Las reformas forman parte de un esfuerzo más amplio de La Habana por reactivar su economía en dificultades mediante la creación de lo que Pérez-Oliva denominó un "entorno empresarial dinámico" capaz de atraer capital tanto de inversores extranjeros como de la diáspora cubana.
Este anuncio del régimen cubano ocurre después de que el viernes en la noche se registraran protestas en la ciudad de Morón, ubicada al norte de la provincia de Ciego de Ávila. Luego de varios días con apagón de energía eléctrica, los ciudadanos gritaron "Libertad". Los manifestantes protestaron a las afueras de la Sede del Partido Comunista, sacando algunos muebles y otros objetos a la calle para incendiarlos.
La dictadura cubana intensificó la represión en la isla el 11 de julio de 2021, cuando estallaron protestas pacíficas en diferentes lugares de la isla, de miles de cubanos salieron a las calles espontáneamente exigiendo un cambio en las condiciones de vida.
Ante las manifestaciones, las autoridades cubanas detuvieron a cientos de personas, y durante semanas el gobierno no dio información de su paradero. Los meses siguientes muchos fueron criminalizados con juicios sin el debido proceso, y algunos fueron puestos en libertad progresivamente.

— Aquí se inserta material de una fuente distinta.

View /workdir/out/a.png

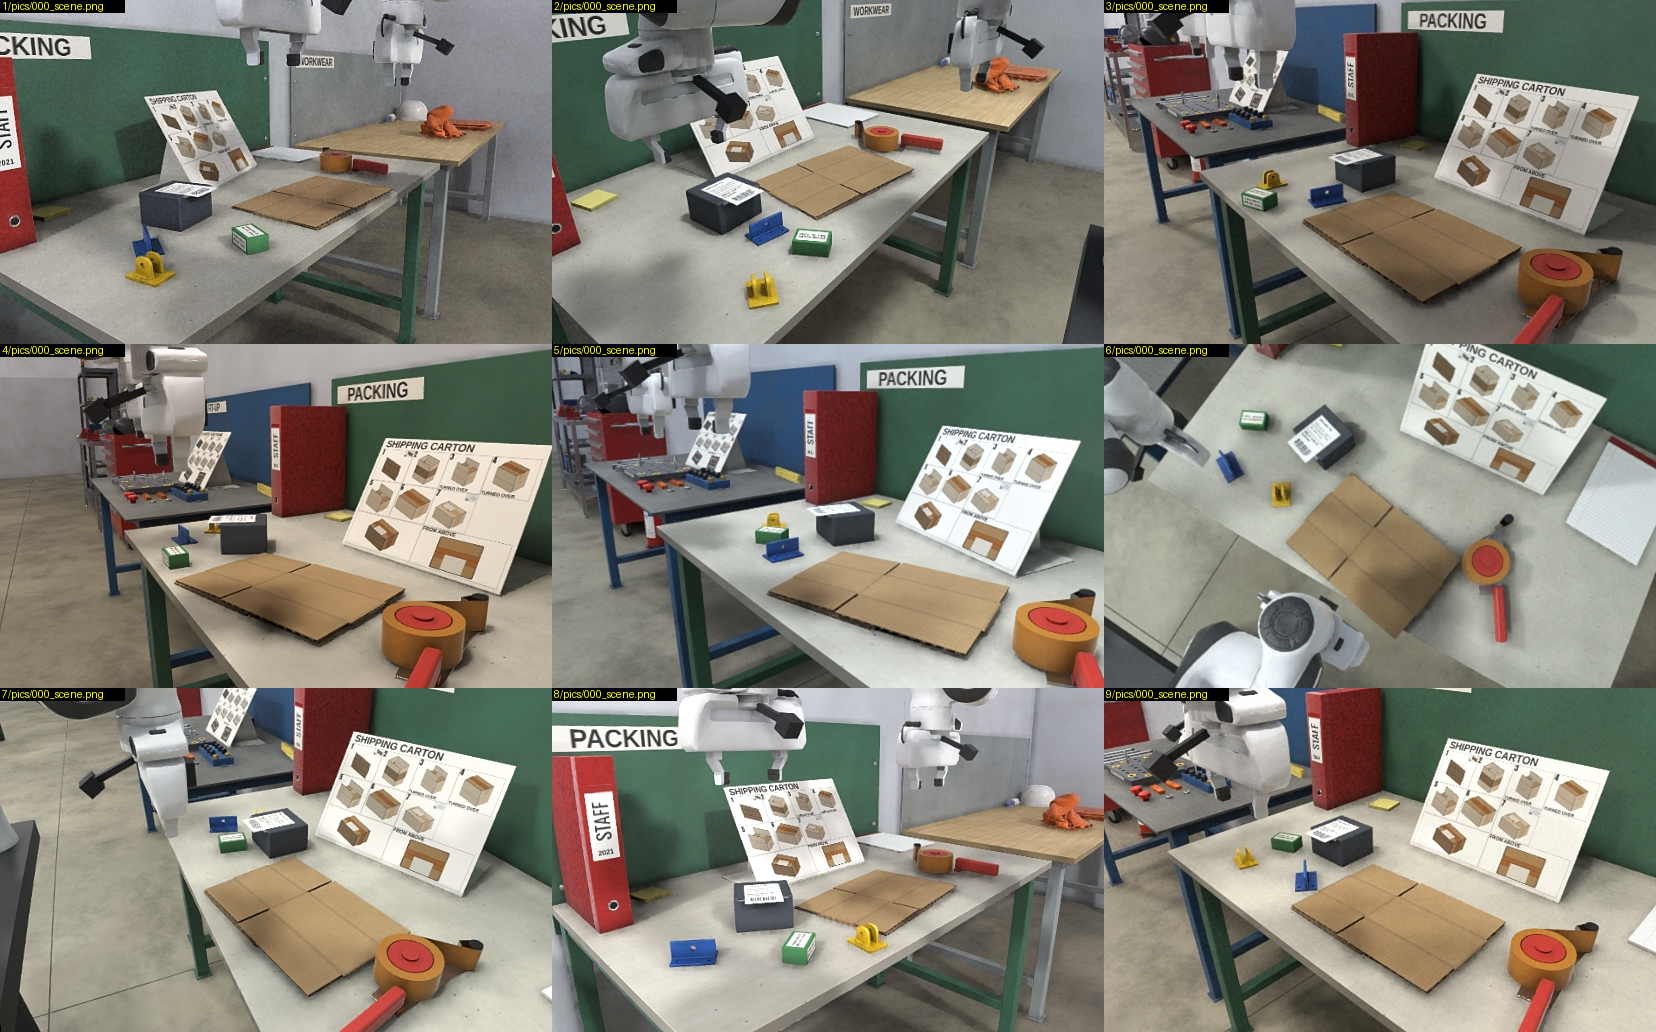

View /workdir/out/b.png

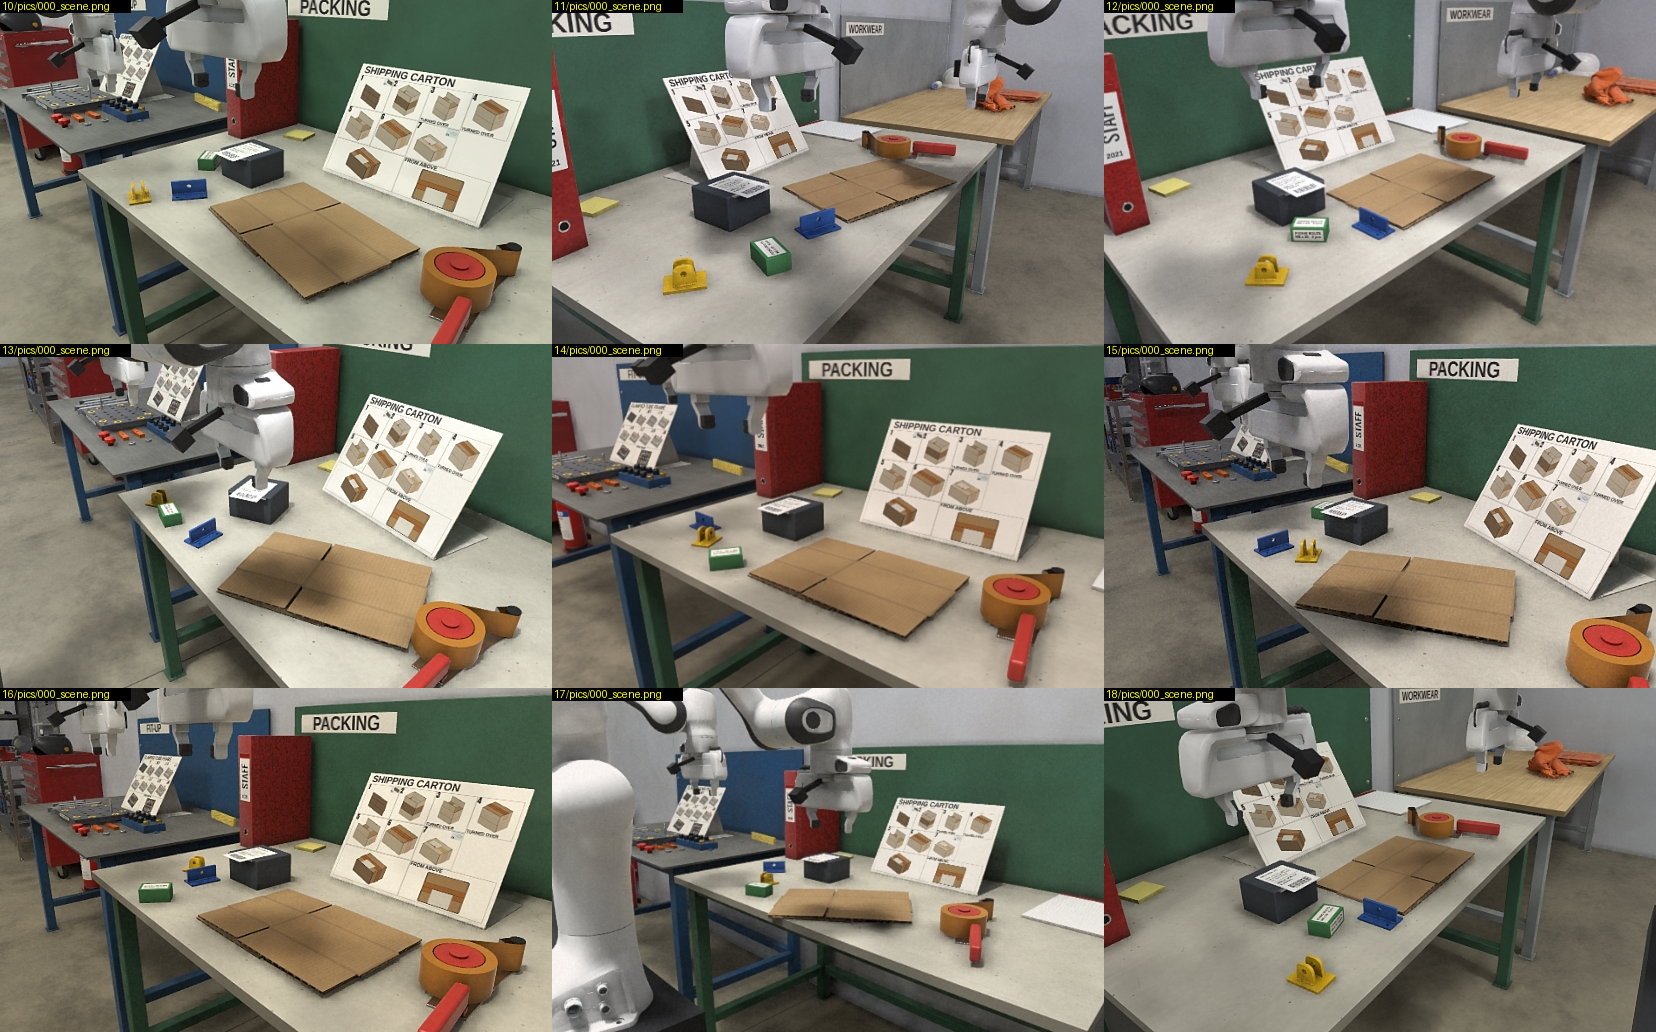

"La acusación de 'propaganda enemiga' y 'grupos contrarrevolucionarios' son conceptos políticos que no tienen una definición clara en el Código Penal y pueden ser utilizados para reprimir a cualquier persona que se oponga al gobierno", dice un comunicado del Observatorio Cubano de Derechos Humanos del 23 de septiembre.
A la fecha, el régimen cubano mantiene 1207 presos políticos, un récord histórico en la represión interna, según el grupo independiente Prisoners Defenders.